Resolve to pay down your debt in 2007
By Jason Alderman
I’ve learned the hard way that although New Year’s resolutions can be a great way to make a fresh start, if you set unrealistic goals they’ll likely fizzle out after a few months. Sometimes small steps are the answer, building momentum as you go.
Not surprisingly, the number one resolution for many people is paying off debt. Unfortunately, without the willpower to stop accruing new debt while paying off the old, this effort can fail. If you’re determined to clear up debt and can set responsible spending habits, these approaches just might work for you:
Make a budget and stick to it. This is the best thing you can do to control your finances, but it’s hard to do alone. Money magazine’s Web site, www.money.cnn.com/pf/101, contains a detailed overview for setting financial goals. And Practical Money Skills for Life (www.practicalmoneyskills.com/budgeting), a free personal financial management site sponsored by Visa Inc., features a guide to creating a budget you can live with, along with interactive budgeting tools.
Targeted payoffs. If you owe money on several accounts, list all outstanding balances and their corresponding interest rates. Each month, pay the minimum amount due on each account except for the one with the highest rate. Pay as much as you possibly can on that account until it’s paid off, then move to the next-highest-interest loan, and so on. This is the only time you should ever pay the minimum due, because that can add years to payoff times. But your sense of accomplishment at paying off accounts one by one may inspire you to kick it up a notch. Just be sure to retire those higher-rate cards and only use them for true emergencies; otherwise, you’ll be back where you started.
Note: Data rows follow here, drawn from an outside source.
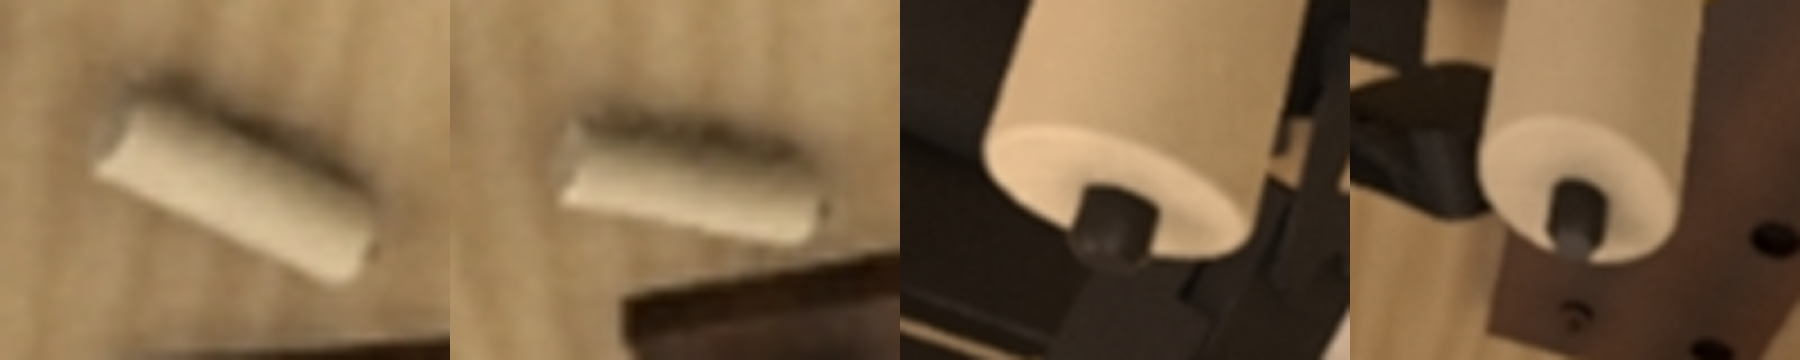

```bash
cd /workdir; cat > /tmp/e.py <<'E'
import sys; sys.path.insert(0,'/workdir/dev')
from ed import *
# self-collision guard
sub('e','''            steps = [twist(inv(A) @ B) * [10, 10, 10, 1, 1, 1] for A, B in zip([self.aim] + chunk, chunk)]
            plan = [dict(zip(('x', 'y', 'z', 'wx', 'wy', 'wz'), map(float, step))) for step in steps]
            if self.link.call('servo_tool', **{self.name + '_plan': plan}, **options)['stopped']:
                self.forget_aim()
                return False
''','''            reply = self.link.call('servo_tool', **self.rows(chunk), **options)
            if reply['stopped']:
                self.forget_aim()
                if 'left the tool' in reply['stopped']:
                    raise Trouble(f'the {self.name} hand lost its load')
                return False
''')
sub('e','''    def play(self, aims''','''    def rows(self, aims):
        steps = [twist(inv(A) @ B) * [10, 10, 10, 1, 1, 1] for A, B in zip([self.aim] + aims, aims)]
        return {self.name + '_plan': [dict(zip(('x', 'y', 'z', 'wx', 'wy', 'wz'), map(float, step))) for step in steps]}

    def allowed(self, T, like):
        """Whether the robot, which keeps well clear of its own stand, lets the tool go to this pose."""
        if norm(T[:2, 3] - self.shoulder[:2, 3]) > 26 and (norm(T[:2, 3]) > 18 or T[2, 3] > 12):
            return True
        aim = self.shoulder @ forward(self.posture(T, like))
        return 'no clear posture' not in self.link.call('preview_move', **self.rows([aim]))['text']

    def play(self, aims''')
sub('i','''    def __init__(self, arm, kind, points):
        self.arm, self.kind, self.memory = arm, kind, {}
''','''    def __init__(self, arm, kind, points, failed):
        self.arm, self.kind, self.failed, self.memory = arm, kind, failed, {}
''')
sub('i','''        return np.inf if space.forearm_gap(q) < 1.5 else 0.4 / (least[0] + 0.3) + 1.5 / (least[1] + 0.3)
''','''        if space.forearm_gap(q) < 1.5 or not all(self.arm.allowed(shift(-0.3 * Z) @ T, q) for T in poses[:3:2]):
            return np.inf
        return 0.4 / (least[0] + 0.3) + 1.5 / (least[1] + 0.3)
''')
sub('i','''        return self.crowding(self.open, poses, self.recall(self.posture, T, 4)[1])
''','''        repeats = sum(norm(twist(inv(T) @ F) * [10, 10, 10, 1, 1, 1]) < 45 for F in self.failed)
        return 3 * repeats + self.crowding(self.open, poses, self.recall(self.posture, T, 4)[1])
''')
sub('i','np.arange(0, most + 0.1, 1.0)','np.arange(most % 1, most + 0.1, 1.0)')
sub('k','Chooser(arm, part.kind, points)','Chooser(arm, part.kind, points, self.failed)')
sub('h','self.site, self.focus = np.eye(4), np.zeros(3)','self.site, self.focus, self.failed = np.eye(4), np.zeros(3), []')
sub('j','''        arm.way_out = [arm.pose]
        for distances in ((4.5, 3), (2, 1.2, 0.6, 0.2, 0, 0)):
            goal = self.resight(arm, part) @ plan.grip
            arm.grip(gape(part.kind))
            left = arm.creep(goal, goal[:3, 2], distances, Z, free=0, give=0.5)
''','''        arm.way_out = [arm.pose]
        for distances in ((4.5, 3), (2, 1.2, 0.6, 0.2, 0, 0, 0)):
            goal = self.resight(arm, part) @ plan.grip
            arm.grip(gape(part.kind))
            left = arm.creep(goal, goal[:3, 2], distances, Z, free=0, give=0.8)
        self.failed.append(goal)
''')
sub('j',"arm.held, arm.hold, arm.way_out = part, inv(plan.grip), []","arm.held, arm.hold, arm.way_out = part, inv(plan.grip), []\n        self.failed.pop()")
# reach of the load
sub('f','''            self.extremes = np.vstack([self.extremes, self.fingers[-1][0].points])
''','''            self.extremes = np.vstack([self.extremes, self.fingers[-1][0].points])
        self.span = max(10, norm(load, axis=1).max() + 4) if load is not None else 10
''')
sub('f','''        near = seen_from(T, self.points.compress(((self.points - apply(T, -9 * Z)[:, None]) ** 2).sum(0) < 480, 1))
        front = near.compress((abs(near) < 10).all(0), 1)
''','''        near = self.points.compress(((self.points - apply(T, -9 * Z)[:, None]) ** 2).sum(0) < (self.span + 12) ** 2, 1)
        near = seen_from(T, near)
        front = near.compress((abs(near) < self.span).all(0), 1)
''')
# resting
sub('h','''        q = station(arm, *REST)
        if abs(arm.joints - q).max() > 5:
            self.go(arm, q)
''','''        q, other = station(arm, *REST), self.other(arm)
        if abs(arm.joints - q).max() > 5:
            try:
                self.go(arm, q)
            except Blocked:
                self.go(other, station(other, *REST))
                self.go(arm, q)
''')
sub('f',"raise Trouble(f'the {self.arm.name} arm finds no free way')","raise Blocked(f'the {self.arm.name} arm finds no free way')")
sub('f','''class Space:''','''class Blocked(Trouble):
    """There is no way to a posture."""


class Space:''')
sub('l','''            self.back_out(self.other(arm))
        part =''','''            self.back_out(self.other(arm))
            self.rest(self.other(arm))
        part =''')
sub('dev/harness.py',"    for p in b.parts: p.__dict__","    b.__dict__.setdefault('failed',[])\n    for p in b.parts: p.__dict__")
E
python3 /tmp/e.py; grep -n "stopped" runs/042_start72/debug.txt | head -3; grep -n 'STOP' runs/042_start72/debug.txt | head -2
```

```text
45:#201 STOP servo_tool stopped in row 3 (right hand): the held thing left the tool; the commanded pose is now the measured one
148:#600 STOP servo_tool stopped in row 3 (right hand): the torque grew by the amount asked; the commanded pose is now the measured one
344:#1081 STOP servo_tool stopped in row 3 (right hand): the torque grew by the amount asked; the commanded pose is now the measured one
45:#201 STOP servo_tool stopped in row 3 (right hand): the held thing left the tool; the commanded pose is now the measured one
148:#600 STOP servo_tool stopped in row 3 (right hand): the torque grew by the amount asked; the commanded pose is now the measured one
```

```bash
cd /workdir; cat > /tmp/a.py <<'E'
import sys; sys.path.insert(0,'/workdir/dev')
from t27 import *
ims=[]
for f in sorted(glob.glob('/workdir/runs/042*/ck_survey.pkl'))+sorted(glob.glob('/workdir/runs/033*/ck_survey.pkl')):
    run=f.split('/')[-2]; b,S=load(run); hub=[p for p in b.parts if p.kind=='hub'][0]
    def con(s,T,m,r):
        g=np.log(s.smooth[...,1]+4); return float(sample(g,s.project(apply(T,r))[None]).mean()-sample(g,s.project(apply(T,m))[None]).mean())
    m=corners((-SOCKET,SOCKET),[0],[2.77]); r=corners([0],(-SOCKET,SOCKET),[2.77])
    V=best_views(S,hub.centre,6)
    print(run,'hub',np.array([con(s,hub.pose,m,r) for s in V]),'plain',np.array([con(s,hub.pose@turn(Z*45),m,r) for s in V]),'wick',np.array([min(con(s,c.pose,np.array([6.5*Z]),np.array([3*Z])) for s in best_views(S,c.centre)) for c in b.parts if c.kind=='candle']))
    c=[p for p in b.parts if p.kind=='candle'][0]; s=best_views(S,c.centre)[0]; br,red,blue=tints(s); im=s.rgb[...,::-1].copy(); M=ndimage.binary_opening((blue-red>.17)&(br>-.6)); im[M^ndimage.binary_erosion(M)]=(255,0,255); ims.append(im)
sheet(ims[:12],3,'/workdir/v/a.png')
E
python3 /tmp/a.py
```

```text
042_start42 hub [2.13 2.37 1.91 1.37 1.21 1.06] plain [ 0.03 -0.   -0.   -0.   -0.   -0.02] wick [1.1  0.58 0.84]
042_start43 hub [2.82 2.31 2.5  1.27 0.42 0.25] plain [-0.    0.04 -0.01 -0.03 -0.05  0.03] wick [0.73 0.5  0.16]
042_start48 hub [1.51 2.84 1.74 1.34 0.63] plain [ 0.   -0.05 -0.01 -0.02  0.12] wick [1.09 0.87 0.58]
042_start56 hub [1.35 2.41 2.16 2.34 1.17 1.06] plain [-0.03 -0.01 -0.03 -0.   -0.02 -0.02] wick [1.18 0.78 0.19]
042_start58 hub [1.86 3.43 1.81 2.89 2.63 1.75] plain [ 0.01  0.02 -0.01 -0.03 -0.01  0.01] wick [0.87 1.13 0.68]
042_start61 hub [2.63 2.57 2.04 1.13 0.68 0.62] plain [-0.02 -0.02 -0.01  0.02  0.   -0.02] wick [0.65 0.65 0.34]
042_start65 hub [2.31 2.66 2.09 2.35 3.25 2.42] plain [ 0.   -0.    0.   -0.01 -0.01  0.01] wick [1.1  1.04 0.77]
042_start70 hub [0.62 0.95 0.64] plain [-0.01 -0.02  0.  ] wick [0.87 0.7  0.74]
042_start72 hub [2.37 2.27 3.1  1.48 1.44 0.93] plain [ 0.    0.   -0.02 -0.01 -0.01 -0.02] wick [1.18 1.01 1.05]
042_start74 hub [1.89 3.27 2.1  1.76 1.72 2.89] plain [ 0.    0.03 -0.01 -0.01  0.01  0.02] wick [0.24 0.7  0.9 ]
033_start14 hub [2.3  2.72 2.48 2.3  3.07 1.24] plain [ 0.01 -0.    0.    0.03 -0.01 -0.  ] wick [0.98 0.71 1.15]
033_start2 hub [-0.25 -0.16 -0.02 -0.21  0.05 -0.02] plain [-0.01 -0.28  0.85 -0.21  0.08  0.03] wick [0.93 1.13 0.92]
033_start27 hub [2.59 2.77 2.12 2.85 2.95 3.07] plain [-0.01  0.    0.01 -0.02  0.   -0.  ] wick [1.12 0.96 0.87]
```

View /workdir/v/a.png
Consolidate debt. Sometimes it makes sense to open a new credit card with a very low interest rate to pay off other cards. Carefully examine all the terms, however: Low rates sometimes skyrocket after an introductory period and additional fees can drive up overall costs.
Tap savings. Most experts recommend keeping three- to six-months’ pay in easily accessible savings accounts or short-term CDs for emergencies. But, if you’ve saved more than that, you could be losing money in the long run. Say you have $10,000 in savings earning 3 percent interest, but have $5,000 in credit card debt at 18 percent. You’re paying six times as much in interest as you’re earning – plus, interest earnings are taxable. Caution: Only try this if you absolutely won’t use it as an excuse to rack up new debt – you worked hard to save that money. And don’t close out a CD early for this purpose – you’ll pay a penalty that will void possible debt savings.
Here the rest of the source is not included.